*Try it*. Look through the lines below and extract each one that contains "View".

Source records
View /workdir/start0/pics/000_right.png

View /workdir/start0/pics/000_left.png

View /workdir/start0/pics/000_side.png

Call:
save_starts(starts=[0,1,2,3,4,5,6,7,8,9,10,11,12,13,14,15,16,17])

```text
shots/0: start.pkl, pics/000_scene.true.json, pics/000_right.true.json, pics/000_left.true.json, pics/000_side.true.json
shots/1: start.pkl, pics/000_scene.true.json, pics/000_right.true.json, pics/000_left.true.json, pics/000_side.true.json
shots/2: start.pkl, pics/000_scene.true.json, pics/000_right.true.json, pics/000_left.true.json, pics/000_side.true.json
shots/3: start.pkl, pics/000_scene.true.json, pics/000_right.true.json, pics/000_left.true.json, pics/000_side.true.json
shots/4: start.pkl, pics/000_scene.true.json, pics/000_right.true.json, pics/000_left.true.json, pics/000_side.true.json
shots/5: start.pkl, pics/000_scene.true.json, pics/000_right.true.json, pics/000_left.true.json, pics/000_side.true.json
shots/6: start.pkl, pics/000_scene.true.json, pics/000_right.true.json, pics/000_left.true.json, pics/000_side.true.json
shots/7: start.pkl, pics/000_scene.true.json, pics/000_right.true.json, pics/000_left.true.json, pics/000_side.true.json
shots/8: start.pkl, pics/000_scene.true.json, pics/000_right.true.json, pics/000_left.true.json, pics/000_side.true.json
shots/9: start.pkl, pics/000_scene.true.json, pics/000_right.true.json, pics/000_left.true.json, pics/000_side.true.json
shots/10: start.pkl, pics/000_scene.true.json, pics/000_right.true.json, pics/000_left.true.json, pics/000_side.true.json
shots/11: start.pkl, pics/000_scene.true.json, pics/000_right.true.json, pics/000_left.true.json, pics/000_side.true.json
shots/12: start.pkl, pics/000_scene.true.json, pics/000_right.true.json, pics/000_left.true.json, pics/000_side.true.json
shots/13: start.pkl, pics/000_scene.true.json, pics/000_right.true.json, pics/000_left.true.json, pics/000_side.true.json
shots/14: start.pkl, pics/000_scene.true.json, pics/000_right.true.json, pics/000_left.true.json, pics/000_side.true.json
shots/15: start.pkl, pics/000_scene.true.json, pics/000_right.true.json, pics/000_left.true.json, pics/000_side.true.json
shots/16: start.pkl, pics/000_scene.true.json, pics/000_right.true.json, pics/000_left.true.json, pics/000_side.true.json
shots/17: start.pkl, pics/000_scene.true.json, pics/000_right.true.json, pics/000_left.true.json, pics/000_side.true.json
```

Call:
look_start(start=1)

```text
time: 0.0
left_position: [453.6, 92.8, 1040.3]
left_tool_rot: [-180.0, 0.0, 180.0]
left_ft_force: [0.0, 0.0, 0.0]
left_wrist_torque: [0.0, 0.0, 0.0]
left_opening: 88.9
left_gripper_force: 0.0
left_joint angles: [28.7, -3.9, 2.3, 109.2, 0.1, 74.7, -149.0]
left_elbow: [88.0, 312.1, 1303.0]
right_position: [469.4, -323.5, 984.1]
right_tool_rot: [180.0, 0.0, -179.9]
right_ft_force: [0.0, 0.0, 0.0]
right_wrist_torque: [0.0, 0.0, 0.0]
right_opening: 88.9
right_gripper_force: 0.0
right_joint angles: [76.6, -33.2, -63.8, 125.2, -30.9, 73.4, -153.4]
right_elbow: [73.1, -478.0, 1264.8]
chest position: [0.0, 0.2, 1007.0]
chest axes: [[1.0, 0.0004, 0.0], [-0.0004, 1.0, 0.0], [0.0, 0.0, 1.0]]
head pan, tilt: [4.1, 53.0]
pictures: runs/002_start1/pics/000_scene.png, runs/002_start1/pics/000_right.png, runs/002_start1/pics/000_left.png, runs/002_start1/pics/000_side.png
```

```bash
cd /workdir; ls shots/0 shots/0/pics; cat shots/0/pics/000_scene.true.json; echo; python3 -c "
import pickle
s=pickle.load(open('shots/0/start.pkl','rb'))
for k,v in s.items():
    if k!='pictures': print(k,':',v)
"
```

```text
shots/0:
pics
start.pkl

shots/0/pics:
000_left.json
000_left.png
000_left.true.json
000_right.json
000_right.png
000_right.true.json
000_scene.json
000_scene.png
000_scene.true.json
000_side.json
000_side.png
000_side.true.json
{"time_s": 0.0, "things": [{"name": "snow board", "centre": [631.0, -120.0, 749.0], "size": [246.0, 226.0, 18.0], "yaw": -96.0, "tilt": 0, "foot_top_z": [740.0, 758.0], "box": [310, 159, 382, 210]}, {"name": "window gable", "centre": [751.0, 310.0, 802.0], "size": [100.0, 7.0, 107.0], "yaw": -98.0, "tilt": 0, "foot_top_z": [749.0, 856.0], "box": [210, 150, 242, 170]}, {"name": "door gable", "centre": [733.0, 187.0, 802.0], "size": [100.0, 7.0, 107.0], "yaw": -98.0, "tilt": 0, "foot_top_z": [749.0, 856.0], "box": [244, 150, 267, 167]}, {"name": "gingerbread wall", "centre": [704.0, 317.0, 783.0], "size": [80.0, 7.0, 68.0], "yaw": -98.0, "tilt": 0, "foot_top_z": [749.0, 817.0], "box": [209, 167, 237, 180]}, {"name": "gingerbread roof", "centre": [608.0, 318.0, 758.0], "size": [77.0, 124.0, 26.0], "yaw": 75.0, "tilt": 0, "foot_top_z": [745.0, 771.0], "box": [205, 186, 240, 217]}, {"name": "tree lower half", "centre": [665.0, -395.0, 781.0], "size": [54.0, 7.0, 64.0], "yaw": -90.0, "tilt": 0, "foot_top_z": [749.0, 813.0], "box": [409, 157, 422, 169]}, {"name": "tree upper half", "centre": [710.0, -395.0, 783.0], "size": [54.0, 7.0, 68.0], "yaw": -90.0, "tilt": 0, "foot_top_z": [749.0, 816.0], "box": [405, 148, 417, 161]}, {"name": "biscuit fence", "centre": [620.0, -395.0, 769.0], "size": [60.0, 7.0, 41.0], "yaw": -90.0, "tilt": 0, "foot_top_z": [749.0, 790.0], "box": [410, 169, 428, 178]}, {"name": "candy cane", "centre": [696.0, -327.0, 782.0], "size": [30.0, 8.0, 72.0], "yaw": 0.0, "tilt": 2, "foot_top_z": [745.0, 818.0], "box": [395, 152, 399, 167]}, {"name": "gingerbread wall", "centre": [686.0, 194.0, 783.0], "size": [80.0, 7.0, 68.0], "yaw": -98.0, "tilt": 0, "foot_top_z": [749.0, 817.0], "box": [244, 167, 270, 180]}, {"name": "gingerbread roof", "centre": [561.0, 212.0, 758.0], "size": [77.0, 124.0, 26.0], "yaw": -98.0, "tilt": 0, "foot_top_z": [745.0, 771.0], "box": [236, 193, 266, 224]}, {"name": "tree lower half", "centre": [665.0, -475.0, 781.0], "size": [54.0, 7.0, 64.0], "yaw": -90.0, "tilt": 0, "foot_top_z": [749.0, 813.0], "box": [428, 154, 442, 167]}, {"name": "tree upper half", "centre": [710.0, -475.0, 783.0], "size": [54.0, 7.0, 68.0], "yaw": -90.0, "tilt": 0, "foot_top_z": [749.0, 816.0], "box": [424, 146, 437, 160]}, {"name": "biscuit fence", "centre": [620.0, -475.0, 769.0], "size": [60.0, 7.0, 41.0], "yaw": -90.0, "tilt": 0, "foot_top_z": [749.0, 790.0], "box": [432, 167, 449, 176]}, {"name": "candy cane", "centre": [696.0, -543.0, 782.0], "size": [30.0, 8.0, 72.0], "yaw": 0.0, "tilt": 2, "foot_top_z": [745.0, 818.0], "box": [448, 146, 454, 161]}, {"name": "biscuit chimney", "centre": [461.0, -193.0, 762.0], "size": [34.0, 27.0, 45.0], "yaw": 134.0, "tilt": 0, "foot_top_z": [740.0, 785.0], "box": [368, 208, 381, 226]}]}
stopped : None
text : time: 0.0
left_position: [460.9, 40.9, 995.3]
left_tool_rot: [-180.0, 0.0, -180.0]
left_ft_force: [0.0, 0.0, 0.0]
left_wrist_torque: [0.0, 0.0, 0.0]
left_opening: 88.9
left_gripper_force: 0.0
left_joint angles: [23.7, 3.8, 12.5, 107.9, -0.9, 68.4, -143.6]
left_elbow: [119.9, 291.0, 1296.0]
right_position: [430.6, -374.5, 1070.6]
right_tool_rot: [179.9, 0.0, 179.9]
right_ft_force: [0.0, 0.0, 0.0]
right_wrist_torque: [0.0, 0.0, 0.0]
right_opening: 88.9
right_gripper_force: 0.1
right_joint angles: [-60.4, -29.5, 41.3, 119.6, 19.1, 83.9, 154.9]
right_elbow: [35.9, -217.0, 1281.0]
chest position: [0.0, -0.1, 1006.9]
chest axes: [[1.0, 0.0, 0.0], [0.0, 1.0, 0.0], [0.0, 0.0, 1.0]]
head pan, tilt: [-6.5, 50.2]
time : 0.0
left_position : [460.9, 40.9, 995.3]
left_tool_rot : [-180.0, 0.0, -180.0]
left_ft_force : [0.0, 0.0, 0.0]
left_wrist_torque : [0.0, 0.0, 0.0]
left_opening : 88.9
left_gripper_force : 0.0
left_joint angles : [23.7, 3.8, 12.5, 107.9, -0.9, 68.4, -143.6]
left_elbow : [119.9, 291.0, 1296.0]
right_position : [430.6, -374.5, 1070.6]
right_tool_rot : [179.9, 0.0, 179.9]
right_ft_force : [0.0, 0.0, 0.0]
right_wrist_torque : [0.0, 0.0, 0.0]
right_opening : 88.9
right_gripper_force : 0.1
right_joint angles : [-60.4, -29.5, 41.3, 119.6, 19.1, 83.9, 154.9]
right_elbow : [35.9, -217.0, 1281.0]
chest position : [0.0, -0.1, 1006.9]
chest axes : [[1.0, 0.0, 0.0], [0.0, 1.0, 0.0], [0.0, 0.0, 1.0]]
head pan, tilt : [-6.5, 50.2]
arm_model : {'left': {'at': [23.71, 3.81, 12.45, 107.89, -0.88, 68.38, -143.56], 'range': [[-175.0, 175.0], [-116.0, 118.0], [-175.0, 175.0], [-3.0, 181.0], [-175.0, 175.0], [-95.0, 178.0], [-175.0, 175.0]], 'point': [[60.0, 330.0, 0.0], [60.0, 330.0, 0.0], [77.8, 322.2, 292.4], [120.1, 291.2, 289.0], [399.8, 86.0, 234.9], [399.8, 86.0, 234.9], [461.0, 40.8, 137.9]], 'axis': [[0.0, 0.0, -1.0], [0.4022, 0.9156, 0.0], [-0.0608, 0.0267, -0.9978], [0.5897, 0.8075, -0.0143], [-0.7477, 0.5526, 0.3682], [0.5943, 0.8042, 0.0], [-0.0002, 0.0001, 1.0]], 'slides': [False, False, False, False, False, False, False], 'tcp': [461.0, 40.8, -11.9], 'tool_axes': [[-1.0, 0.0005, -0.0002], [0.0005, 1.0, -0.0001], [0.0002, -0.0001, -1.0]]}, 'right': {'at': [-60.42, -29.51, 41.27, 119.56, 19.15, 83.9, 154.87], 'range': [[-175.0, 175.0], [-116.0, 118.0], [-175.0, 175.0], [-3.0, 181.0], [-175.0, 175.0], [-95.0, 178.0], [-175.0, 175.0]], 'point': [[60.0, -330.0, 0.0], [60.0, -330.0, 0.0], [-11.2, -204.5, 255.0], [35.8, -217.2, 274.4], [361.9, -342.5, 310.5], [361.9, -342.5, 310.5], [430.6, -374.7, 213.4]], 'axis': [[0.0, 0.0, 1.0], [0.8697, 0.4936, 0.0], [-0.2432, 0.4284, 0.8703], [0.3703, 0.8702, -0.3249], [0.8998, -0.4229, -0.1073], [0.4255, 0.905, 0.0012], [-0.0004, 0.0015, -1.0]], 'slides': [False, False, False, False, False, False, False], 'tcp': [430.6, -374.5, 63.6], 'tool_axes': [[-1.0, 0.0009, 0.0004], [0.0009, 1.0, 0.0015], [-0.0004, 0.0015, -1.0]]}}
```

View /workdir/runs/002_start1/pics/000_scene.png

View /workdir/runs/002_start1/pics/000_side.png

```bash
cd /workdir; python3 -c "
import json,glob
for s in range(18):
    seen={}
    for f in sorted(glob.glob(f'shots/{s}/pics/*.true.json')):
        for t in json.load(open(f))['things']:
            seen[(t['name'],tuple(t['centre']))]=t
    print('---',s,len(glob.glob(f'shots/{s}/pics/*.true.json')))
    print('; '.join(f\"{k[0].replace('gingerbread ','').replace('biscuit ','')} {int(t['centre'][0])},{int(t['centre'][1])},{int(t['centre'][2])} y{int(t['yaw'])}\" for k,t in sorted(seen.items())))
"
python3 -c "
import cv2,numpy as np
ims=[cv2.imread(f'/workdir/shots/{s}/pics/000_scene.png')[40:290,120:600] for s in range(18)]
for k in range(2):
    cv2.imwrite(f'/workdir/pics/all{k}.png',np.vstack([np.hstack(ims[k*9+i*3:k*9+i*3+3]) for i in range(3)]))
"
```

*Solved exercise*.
View /workdir/start0/pics/000_right.png
View /workdir/start0/pics/000_left.png
View /workdir/start0/pics/000_side.png
View /workdir/runs/002_start1/pics/000_scene.png
View /workdir/runs/002_start1/pics/000_side.png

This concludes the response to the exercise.